Depuis quand le sujet fait débat ?

C’est en 2010 que l’idée d’abolir la fessée au sein des familles a été suggérée. La première tentative, faite par l’ex-députée UMP Edwige Antier n’a pas abouti. 2014, on retente le coup. Cette fois, la tentative d’interdiction de la fessée a été menée par l’écologiste François-Michel Lambert via un amendement à la loi famille. Refus immédiat en mai 2014 par la ministre des Familles Laurence Rossignol, estimant que ce volet appartenait plutôt à la « prévention de la maltraitance ». Cette dernière rappelle que frapper ses enfants n’a aucune « valeur éducative »,  et que les gestes bruts ou les insultes génèrent un « stress et développe la perte de confiance en soi chez l’enfant », selon métronews.

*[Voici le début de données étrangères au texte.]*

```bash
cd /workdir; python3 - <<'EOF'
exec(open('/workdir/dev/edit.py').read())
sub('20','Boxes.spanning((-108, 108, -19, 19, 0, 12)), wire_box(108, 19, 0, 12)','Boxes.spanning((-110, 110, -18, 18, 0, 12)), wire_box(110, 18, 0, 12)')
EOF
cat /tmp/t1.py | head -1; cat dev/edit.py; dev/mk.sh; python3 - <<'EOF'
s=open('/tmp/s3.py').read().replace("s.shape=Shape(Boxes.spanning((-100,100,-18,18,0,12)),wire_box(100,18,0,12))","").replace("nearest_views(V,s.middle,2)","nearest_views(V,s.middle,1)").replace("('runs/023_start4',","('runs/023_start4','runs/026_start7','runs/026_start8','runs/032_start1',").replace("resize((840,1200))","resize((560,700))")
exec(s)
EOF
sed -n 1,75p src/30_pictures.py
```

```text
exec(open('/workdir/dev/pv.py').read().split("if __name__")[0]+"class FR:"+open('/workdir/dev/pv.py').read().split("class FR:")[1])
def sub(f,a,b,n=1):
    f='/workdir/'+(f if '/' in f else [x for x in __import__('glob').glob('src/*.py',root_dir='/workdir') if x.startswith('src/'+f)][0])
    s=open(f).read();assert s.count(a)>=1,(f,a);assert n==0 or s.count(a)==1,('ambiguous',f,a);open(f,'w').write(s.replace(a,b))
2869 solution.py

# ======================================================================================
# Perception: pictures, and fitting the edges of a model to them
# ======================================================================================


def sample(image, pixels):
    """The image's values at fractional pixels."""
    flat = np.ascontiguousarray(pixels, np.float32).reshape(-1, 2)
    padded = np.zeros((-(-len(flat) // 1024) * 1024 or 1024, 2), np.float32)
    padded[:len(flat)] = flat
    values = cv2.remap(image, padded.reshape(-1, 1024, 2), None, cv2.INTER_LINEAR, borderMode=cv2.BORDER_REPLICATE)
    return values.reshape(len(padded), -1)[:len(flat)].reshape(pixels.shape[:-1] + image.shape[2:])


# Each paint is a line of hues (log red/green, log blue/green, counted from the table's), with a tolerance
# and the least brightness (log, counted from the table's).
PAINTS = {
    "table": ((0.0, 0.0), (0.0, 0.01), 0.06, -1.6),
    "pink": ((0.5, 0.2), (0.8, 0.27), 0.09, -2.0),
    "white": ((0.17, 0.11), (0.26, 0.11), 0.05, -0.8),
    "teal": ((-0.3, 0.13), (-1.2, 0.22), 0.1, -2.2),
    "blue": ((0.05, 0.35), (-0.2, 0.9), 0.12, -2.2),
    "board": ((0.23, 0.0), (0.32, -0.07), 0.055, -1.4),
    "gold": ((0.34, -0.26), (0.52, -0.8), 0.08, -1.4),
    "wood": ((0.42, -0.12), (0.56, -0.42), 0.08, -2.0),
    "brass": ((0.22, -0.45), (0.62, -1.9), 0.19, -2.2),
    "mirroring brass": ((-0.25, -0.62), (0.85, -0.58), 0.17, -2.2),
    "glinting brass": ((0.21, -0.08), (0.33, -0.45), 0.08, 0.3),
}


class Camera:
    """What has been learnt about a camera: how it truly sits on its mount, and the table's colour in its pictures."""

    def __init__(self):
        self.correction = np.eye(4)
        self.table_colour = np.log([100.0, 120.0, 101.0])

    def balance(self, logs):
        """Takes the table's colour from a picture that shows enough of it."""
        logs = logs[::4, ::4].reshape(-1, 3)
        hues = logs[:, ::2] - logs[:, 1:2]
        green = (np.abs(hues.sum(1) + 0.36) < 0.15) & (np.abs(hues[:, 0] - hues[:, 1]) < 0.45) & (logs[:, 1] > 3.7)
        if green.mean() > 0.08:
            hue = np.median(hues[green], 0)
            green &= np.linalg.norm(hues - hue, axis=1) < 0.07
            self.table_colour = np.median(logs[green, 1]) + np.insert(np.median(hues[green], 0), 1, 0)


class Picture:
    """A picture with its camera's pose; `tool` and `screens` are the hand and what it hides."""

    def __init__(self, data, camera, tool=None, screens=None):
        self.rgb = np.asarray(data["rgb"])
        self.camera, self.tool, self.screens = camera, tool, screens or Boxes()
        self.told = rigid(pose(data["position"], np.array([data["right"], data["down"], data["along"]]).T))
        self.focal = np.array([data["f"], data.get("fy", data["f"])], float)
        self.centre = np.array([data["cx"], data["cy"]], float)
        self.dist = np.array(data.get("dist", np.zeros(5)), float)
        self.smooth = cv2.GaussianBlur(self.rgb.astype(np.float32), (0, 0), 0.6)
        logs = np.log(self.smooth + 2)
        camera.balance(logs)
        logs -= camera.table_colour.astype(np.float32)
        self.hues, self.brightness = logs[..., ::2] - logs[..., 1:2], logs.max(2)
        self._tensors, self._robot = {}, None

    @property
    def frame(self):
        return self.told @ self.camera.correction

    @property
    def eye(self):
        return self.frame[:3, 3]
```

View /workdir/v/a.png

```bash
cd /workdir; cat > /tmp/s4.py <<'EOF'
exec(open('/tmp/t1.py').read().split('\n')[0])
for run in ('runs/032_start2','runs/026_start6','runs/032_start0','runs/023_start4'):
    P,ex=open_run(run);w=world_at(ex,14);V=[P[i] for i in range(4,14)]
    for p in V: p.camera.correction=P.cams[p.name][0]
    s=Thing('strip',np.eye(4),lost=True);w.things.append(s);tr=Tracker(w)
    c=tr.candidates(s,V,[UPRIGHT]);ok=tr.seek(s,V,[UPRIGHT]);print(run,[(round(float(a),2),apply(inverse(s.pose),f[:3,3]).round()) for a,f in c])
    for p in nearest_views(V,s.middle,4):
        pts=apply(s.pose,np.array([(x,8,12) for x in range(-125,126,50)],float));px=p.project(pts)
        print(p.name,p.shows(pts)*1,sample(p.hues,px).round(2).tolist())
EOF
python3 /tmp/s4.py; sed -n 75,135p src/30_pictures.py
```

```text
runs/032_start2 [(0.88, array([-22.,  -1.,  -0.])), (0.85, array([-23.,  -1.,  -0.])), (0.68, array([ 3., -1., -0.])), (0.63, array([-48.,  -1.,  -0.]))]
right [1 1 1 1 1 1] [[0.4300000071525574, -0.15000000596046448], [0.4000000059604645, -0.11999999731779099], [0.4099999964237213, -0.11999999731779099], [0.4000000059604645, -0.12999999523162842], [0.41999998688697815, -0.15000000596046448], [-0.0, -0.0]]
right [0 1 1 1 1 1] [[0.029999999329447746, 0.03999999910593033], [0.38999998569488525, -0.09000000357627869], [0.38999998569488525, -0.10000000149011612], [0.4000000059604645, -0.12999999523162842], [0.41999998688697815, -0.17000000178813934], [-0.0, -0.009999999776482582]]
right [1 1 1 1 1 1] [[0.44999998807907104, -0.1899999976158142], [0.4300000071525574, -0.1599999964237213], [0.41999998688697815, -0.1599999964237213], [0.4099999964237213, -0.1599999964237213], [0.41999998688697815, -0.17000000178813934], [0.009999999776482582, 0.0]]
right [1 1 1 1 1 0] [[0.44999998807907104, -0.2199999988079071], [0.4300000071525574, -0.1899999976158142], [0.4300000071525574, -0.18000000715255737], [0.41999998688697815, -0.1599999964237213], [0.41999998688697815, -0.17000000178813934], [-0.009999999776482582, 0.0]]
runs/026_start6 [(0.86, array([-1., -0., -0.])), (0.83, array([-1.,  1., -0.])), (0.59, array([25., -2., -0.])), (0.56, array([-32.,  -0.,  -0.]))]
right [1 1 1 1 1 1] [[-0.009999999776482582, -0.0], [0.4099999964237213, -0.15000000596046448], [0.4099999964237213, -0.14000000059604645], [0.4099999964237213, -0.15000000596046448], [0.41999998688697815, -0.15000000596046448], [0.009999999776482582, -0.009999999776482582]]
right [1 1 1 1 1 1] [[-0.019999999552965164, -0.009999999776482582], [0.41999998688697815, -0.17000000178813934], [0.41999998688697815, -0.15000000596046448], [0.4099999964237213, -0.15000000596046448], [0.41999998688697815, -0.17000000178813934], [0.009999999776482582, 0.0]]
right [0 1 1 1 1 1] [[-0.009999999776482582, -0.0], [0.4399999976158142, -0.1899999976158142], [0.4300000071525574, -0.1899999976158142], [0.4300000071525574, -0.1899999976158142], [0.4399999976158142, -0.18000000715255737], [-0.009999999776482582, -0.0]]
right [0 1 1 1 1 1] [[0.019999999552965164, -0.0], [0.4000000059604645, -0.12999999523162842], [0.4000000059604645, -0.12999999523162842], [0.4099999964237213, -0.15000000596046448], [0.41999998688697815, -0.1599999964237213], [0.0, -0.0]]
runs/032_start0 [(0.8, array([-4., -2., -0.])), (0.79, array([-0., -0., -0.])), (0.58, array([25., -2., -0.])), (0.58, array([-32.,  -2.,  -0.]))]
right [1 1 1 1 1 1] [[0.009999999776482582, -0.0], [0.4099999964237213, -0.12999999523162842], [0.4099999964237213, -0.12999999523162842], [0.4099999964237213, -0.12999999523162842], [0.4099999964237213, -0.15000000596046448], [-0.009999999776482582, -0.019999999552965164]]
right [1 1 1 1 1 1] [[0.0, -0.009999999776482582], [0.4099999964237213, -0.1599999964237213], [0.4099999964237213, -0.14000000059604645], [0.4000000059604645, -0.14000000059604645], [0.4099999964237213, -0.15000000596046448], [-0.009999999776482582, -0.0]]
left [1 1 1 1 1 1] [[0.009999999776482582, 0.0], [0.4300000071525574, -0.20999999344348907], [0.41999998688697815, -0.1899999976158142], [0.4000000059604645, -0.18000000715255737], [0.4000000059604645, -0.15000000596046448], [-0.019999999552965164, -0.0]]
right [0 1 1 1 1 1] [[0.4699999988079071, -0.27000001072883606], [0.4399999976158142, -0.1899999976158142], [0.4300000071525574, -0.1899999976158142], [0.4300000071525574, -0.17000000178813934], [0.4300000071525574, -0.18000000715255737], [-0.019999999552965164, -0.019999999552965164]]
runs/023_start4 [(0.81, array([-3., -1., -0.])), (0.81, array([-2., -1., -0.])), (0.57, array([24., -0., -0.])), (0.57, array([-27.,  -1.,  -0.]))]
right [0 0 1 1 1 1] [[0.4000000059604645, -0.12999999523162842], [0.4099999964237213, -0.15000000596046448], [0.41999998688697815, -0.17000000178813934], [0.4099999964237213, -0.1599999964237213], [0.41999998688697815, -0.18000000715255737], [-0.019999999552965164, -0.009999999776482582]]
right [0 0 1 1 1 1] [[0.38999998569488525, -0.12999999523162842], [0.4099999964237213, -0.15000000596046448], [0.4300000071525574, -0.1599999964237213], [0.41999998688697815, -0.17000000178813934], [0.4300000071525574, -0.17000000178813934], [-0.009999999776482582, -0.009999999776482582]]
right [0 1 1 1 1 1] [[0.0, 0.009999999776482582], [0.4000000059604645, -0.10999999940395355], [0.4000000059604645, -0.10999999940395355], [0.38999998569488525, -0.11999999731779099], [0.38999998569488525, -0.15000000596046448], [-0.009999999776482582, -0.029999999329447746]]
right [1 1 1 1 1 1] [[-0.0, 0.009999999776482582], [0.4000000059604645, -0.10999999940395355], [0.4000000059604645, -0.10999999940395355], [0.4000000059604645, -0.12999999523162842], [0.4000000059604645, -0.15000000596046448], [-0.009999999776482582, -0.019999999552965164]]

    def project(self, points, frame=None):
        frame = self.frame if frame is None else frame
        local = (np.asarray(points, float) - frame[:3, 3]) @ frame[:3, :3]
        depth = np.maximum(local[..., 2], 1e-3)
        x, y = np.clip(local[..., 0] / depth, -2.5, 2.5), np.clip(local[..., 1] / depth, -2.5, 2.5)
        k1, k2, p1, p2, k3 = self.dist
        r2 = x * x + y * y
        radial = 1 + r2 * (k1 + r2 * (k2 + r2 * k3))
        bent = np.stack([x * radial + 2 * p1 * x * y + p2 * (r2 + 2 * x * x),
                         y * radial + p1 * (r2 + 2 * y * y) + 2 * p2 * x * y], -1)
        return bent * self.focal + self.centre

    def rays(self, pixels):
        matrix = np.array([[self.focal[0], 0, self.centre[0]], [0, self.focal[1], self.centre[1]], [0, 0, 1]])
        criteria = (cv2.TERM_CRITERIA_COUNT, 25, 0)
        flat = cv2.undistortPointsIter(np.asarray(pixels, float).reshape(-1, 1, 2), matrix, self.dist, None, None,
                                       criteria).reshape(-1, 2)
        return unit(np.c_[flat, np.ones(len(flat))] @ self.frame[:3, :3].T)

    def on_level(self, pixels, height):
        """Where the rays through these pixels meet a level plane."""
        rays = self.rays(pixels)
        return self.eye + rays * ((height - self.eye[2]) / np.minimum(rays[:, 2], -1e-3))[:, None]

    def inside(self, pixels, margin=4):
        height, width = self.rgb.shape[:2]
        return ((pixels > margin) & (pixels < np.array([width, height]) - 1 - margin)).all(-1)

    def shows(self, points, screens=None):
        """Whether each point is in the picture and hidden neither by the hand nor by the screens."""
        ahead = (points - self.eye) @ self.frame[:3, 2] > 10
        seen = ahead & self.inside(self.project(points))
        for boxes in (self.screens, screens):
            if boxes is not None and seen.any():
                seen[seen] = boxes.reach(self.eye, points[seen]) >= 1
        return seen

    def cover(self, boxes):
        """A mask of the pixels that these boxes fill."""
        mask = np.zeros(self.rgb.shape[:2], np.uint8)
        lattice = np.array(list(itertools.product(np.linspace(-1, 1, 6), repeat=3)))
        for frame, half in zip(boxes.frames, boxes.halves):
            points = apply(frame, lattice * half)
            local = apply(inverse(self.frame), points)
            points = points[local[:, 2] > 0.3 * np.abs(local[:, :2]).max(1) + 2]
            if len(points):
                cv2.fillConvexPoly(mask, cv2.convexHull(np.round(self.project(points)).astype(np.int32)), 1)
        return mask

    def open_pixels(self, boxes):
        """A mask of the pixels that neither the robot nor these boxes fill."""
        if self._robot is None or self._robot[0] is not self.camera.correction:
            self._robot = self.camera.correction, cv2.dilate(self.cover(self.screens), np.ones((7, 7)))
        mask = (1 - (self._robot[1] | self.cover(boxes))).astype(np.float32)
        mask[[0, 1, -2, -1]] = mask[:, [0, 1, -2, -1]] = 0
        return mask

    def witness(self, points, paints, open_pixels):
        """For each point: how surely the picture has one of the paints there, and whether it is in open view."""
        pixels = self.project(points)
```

« Parfois on se sent démunis, alors on n’a pas le choix »

« On se rend compte qu’on enseigne aux enfants de ne pas se taper entre eux. Et pourtant c’est nous qui le faisons en leur mettant des fessées » avoue Catherine, maman de cinq enfants. Cette mère de famille se balade tranquillement dans le parc de Libération. Pour elle, mettre une fessée à ses enfants ne signifie pas être une mauvaise maman : « parfois on n’a pas d’autres solutions pour se faire respecter. Il n’y a plus les mots alors on utilise les mains ». Quant à Carole, également dans le parc, « taper ne résout à rien. Elle privilégie la parole et les punitions ». Laurence Bonnet, psychiatre à Nice estime que 90% des parents n’ont pas de mauvaises intentions en levant la main sur leurs enfants. « La fessée se pratique depuis des décennies au sein des familles, et je pense qu’elle n’a jamais tué personne. Toutefois il y a d’autres façons d’imposer son autorité à un enfant ». La psychiatre préconise « l’écoute, l’explication » et le fait de « responsabiliser le petit face à sa bêtise ».

Quels pays ont aboli la punition corporelle ?

49 pays ont à ce jour, établis une loi interdisant les violences corporelles faites aux enfants. 22 d’entre eux font partie de l’Europe. La Belgique et l’Italie sont parfois cités, mais leur législation reste ambiguë.